RISHI Sunak is under pressure to attend the Cop27 climate summit in Egypt next month after revealing he does not plan to go.

The Prime Minister has said that although he is ‘personally committed’ to tackling the climate crisis, he must focus on the ‘depressing domestic challenges’ instead.

Hours after the PM revealed his decision, First Minister Nicola Sturgeon announced she plans to attend the event in Sharm el-Sheikh.

A spokesman for the Scottish Government said: ‘Given the vital importance of government­s working together to tackle climate change, it is the First Minister’s intention to attend Cop27.

‘Details of the ministeria­l programme are currently being finalised.’

Mr Sunak’s decision to snub the event will raise concerns that the UK will not be properly represente­d – as ex-PM Liz Truss had been planning to attend.

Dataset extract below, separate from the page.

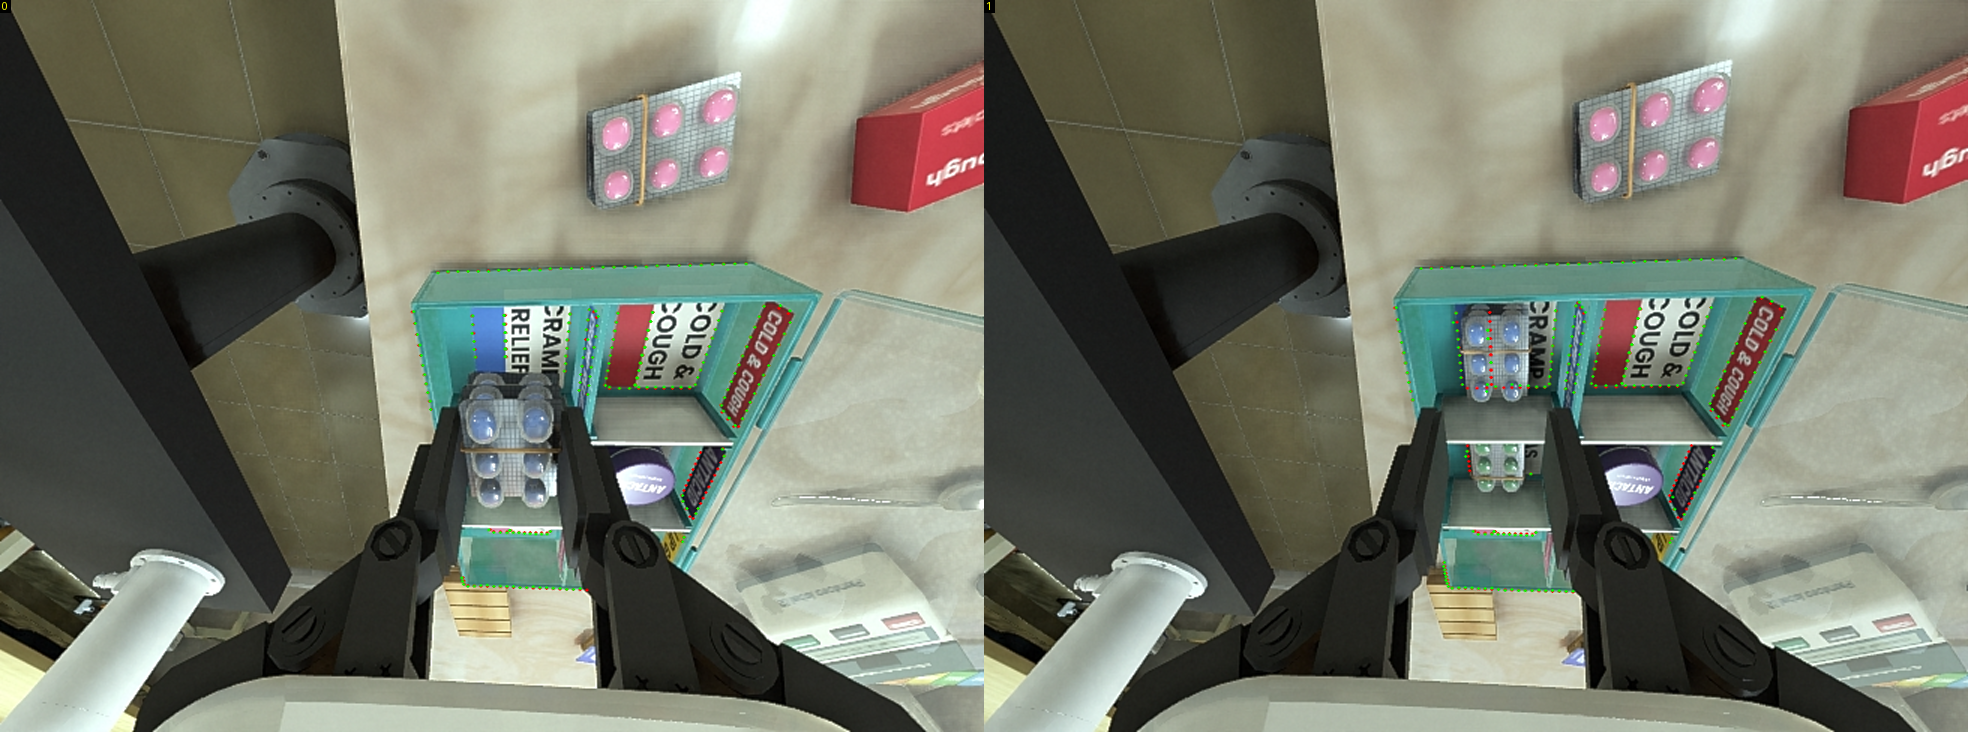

Instead, Foreign Secretary James Cleverly, Business Secretary Grant Shapps and the Environmen­t Secretary Therese Coffey will go, alongside the Cop26 president Alok Sharma.

Tory former Cabinet minister Nadine Dorries said yesterday Mr Sunak was ‘wrong’ to skip the summit, with global heating the ‘biggest crisis facing our planet’.

Labour leader Sir Keir Starmer said people ‘expect their Prime Minister to be on the world stage sorting these problems out’.

He added: ‘It’s an absolute failure of leadership.’

But Jacob Rees-Mogg, who resigned as energy secretary as Mr Sunak took over as Prime Minister, said he was ‘right not to go’ to Cop27.

‘The cost of living won’t be solved in Sharm el-Sheikh, where each hotel room for the conference is £2,000 a night,’ Mr Rees-Mogg tweeted.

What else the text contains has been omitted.